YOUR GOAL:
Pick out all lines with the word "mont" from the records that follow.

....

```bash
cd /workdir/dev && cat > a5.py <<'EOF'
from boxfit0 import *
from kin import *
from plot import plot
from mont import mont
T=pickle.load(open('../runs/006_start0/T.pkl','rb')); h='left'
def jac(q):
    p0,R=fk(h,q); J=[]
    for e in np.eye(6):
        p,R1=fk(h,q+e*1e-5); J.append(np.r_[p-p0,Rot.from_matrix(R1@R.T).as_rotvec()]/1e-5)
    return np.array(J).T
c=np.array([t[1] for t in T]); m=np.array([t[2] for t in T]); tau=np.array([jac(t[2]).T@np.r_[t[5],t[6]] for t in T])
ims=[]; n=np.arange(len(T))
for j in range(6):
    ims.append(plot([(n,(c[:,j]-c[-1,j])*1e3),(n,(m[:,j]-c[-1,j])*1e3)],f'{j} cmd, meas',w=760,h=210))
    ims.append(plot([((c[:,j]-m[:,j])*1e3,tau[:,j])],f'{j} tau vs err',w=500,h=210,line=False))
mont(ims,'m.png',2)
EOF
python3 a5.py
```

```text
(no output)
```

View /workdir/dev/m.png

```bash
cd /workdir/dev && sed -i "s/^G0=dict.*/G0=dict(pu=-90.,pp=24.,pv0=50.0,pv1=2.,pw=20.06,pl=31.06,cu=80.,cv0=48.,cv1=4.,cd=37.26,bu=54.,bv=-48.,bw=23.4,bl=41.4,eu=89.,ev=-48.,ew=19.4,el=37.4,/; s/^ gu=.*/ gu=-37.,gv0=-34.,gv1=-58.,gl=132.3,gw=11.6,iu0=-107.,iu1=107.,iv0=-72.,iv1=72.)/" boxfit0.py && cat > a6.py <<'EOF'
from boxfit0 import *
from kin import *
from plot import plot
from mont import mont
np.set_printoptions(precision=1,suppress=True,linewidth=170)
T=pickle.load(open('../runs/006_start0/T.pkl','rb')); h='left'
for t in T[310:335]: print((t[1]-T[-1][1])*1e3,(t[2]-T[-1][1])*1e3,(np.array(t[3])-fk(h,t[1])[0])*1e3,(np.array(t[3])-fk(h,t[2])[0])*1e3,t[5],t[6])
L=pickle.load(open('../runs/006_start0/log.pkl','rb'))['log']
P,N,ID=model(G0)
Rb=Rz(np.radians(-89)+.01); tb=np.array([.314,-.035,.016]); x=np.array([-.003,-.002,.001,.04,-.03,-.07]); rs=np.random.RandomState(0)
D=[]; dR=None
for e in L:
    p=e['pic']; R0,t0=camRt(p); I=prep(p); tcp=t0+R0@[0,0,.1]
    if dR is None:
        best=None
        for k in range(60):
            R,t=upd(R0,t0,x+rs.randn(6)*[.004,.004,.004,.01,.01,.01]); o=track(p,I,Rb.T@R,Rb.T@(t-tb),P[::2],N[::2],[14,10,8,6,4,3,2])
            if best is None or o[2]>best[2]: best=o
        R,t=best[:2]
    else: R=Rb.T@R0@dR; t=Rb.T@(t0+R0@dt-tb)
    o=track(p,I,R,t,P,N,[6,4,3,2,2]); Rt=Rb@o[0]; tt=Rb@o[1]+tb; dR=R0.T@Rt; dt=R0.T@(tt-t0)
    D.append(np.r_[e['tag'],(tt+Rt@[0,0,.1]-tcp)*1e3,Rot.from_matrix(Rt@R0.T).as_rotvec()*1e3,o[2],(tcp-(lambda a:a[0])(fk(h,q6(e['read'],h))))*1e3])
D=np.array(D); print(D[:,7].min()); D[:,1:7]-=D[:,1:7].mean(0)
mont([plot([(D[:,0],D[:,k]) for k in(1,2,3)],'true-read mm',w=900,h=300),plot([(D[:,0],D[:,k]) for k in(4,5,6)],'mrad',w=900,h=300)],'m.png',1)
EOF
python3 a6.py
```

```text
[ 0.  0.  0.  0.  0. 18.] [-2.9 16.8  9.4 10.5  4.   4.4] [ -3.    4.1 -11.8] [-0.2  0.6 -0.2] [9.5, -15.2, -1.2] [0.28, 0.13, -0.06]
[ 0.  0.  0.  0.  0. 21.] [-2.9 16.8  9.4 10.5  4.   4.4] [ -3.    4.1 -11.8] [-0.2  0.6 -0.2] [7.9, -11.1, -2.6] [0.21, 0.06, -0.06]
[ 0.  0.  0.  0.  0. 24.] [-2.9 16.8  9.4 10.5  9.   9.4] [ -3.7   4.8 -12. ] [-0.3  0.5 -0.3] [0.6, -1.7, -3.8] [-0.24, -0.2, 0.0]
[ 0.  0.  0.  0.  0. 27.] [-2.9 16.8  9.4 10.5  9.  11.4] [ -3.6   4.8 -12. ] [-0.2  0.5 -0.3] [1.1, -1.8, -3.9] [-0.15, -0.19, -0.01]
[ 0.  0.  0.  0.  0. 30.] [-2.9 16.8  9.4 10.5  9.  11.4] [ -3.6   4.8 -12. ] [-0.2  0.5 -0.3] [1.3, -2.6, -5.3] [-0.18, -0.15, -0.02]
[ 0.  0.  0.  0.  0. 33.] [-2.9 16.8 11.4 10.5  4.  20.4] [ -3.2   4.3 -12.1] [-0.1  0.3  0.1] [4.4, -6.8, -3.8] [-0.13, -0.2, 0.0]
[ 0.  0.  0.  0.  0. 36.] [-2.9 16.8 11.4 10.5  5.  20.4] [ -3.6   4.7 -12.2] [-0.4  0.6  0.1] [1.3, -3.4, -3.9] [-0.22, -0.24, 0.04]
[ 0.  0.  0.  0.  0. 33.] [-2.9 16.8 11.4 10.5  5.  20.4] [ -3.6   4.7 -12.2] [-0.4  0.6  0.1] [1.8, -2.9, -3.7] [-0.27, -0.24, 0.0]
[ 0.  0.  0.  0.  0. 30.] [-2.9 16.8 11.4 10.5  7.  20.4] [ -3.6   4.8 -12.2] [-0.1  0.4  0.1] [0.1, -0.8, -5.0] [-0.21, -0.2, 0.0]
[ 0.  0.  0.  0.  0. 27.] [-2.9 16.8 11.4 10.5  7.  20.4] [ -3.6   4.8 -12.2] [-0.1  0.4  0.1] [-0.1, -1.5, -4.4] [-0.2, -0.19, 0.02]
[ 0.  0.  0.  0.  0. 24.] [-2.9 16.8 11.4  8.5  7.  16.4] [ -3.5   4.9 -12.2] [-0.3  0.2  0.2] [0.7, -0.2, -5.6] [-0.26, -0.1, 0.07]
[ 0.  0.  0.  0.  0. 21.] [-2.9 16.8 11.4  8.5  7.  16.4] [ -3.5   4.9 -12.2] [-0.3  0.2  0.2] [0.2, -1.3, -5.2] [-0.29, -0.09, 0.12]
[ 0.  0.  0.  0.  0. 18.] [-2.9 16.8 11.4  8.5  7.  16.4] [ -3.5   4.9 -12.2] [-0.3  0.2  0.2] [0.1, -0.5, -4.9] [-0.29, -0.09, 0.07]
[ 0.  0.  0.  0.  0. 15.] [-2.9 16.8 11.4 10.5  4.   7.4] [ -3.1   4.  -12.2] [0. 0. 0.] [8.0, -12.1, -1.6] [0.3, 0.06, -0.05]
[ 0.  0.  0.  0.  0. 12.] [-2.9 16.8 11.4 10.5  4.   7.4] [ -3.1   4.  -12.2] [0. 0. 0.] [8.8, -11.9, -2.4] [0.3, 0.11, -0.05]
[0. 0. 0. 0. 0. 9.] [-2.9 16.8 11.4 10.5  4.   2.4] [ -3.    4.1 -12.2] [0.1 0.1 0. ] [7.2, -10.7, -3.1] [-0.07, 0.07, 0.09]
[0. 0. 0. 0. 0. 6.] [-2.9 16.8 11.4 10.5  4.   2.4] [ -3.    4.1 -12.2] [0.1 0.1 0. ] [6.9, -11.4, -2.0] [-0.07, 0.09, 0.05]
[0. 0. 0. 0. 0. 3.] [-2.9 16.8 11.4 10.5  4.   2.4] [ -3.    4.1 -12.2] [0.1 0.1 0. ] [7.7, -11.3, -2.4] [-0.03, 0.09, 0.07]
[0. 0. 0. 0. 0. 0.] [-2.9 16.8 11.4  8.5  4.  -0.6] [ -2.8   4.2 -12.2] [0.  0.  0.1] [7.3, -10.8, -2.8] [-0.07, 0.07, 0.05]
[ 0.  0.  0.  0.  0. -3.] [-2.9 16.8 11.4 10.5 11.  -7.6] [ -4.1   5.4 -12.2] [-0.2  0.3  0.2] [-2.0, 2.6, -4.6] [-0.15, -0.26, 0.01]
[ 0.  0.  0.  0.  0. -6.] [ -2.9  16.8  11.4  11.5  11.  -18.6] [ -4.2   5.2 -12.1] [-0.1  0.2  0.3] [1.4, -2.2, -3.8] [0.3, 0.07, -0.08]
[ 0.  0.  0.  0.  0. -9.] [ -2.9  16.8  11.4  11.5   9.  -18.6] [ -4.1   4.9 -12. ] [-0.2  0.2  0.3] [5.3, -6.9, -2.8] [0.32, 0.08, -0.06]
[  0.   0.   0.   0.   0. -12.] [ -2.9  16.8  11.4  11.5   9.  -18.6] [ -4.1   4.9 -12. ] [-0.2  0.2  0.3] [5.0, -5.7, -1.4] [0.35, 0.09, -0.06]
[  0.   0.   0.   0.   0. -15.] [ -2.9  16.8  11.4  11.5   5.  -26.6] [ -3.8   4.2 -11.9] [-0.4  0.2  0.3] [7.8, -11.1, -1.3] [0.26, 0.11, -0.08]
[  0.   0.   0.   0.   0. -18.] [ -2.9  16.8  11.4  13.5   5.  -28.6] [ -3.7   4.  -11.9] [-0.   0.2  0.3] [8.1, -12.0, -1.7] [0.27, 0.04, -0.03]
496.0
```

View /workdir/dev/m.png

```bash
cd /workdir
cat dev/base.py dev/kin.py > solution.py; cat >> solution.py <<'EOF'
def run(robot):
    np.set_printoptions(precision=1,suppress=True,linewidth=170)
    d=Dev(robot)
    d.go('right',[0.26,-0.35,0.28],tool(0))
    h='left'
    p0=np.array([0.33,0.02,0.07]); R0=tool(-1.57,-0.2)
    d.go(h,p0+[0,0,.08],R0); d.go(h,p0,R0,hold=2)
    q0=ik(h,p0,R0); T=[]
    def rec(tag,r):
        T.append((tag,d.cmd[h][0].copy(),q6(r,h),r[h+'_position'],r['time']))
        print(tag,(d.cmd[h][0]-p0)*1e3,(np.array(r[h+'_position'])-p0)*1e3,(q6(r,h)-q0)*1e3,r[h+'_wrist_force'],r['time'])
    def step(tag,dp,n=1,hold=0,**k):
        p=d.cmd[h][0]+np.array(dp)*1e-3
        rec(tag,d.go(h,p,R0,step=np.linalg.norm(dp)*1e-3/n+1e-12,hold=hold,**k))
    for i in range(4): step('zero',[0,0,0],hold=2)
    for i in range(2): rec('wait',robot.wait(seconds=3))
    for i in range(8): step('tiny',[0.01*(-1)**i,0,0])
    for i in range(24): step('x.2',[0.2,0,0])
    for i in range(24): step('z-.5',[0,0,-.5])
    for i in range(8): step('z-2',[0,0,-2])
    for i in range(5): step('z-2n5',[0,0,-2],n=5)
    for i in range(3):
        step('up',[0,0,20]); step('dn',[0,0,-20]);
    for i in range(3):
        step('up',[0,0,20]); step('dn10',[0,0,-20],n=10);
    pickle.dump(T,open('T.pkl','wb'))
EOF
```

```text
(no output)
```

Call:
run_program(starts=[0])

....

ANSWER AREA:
from mont import mont
mont(ims,'m.png',2)
from mont import mont
mont([plot([(D[:,0],D[:,k]) for k in(1,2,3)],'true-read mm',w=900,h=300),plot([(D[:,0],D[:,k]) for k in(4,5,6)],'mrad',w=900,h=300)],'m.png',1)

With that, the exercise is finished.